A major change in the tax regime took place on 1 January 2019 with the authorities starting to look at different assets and investment holdings more closely than ever before, causing China’s richest to look for contingency plan.
Several among the Chinese wealthy have already started looking into overseas trusts to transfer their assets and investments into.
Personal wealth in China is estimated to have reached a record high in 2018 – approximately $24trn (£19trn €21trn) – $1trn of which is already held overseas.
Chinese owners of offshore companies will not only have to pay taxes on dividends, but will also face levies up to 20% on corporate profits made through their offshore business, according to media reports.
The move was decided in order to block the wealthy from taking refuge and avoid paying tax on trusts and companies based overseas.

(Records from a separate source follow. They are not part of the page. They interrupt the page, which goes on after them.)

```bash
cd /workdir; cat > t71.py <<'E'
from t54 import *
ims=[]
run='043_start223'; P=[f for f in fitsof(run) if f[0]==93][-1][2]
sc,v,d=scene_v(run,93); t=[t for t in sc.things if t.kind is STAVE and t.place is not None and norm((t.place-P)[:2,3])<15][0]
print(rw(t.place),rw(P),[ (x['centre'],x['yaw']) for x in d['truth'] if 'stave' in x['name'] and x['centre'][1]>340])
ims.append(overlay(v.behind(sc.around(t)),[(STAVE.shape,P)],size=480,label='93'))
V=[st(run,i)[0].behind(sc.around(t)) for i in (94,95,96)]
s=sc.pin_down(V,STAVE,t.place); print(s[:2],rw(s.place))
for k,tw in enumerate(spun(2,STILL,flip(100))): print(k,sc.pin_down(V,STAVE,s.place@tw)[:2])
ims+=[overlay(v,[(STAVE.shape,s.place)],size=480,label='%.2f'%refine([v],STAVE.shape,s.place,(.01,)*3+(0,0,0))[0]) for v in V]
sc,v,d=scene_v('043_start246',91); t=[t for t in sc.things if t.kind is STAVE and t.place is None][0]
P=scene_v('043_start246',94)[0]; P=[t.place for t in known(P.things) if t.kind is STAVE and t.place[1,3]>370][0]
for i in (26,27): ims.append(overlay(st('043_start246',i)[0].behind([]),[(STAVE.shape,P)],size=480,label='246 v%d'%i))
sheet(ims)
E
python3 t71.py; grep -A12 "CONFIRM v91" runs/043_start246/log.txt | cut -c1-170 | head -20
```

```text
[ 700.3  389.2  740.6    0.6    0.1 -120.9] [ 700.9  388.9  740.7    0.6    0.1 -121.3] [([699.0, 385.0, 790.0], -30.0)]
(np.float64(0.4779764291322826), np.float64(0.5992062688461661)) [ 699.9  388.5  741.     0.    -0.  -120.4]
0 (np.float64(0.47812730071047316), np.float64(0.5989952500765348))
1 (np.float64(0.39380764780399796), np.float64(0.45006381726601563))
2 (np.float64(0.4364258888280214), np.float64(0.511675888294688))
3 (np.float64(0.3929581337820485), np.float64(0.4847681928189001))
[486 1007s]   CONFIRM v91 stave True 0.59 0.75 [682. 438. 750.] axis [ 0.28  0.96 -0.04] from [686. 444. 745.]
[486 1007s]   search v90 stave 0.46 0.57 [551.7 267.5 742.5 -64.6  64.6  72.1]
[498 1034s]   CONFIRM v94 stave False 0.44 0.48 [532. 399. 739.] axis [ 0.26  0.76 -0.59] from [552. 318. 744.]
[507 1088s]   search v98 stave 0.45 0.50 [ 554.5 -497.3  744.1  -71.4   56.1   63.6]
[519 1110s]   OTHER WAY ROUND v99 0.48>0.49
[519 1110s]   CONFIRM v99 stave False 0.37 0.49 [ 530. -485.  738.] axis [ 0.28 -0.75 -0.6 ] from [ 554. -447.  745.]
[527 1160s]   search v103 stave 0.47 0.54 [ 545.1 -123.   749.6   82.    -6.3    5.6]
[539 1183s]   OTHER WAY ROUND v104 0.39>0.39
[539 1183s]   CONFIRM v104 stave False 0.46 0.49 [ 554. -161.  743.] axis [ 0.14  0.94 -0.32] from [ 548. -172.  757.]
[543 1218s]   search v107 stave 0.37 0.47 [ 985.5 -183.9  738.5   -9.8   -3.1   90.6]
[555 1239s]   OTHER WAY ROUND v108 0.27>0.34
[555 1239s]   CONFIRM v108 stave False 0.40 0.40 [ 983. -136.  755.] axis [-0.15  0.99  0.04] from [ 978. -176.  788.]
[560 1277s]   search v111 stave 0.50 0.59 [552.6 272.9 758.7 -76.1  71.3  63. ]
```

Before the new legislation, the wealthy could also avoid paying tax by obtaining a foreign passport (or green card) and keeping their Chinese citizenship at the same time.
However, from 2019, the Chinese government will start taxing the global income of all Chinese nationals regardless of any other additional nationalities.
Even ‘gifts’, under the form of assets, to relatives or friends could fall under the microscope of the Chinese regulators and could be subject to taxation as well.
Furthermore, the Chinese government is ready to introduce a property tax law as soon as 2020, to crackdown on multiple property holders.